Сенека приветствует Луцилия!

(1) Я жду от тебя писем с известиями о том, что нового показала тебе поездка по всей Сицилии, и прежде всего — сведений о Харибде. О том, что Сцилла — это утес, ничуть не страшный проплывающим мимо, я знаю очень хорошо; а вот о том, соответствуют ли истине рассказы о Харибде, ты мне, пожалуйста, напиши подробнее. И если тебе случится наблюдать ее (ведь дело того стоит), сообщи мне, один ли ветер закручивает там воду воронками или любая буря одинаково гонит ее; и еще — правда ли, что все подхваченное тамошним водоворотом уносится под водою на много миль и выныривает у Тавроменийского берега. (2) Если ты мне об этом напишешь, тогда я осмелюсь поручить тебе взойти в мою честь на Этну, которая будто бы разрушается и мало-помалу становится ниже, как утверждают некоторые на том основании, что прежде, мол, она была видна мореходам из большей дали. Но это может быть и не потому, что высота горы стала меньше, а потому, что огонь притих и вздымается не так бурно и широко; по той же причине и дым она выбрасывает день ото дня все ленивее. Оба явления вероятны — и то, что ежедневно пожираемая гора уменьшается, и то, что она остается прежней высоты, потому что огонь ест не её[1], а, разгоревшись в некой подземной полости, в ней и питается, гора же дает ему не пищу, но только путь наружу. (3) В Ликии хорошо известна область, которую местные жители называют Гефестион: почва там вся в отверстиях, и по ней блуждает безвредное пламя, не причиняя ущерба тому, что на ней родится. Область эта плодородна и богата растительностью, и огонь не палит, а только блестит, настолько он не горяч и бессилен.
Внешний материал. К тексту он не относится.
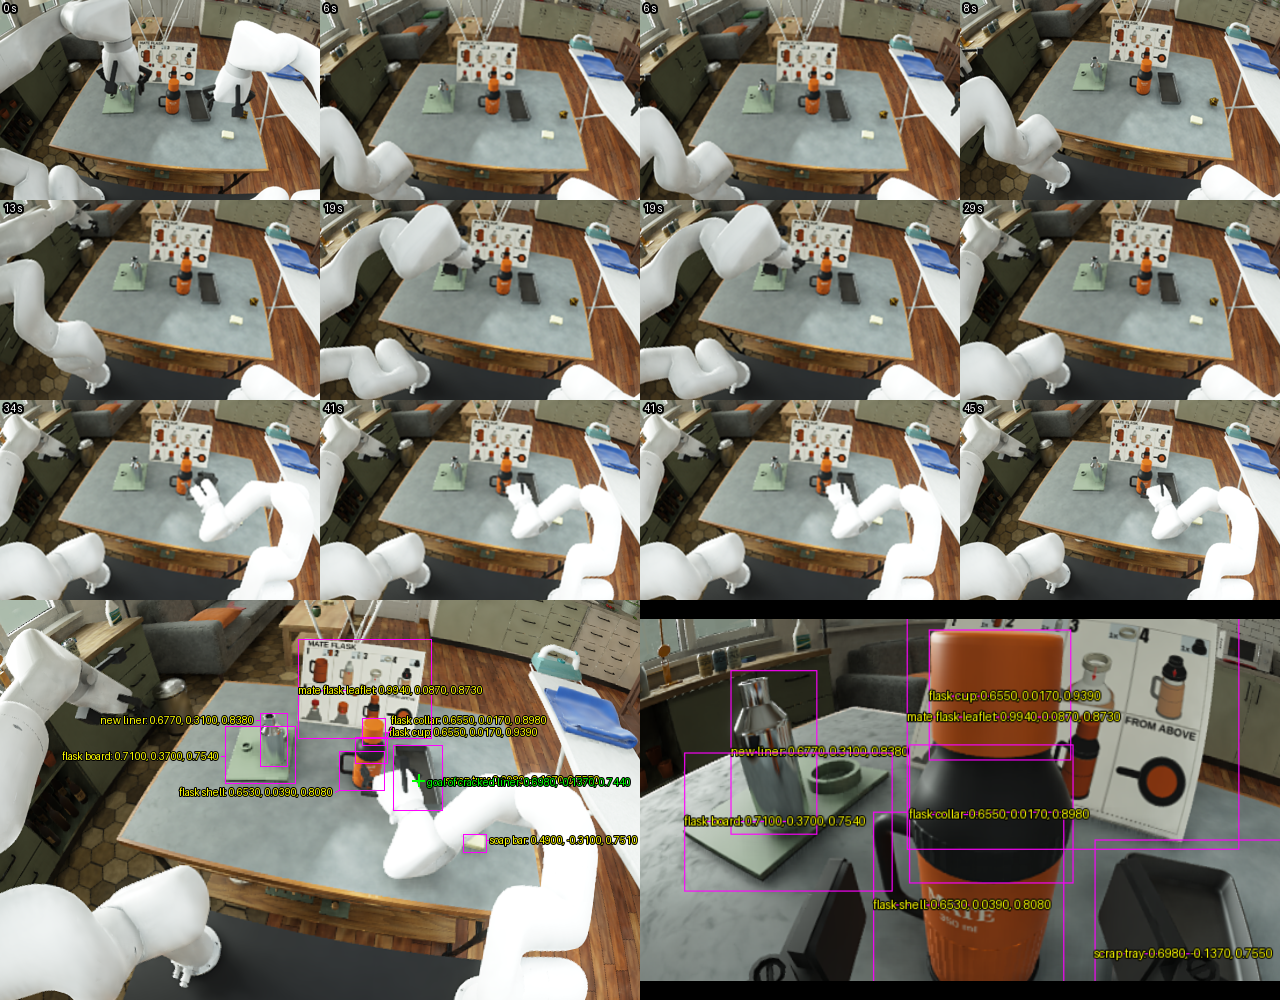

(4) Но с этим исследованьем подождем до тех пор, когда ты напишешь мне, далеко ли от жерла горы лежит снег, не растапливаемый и летним зноем, а бушующим по соседству огнем — и подавно. Во всех таких хлопотах тебе нет причины винить меня: ты пошел бы на это и без чужого поручения, ради собственной страсти, (5) коль скоро ты описываешь Этну в стихах и касаешься этого священного для всех поэтов места. Овидию взяться за этот предмет не помешало то обстоятельство, что он был уже исчерпан Вергилием; и оба поэта не отпугнули Корнелия Севера[2]. Это место оказалось счастливо для всех, а предшественники, на мой взгляд, не предвосхитили всего, что можно о нем сказать, а только открыли подступы. (6) Ведь большая разница, берешься ли ты за предмет исчерпанный или только разработанный, который становится со дня на день изобильнее, ибо найденное не мешает новым находкам. К тому же положение у последнего — наилучшее: он находит готовые слова, которые приобретают новый облик, будучи расположены по-иному, и при этом не присваивает чужого, потому что слова — общее достояние, а оно не становится собственностью за давностью владения, как утверждают правоведы. (7) Или я тебя не знаю, или у тебя при виде Этны слюнки потекут. Тебе очень хочется написать что-нибудь величавое, равное написанному прежде. Надеяться на большее тебе не позволяет твоя скромность, а она у тебя такова, что ты, мне кажется, стал бы обуздывать свое дарование, если бы была опасность победить предшественников, столь тобою чтимых.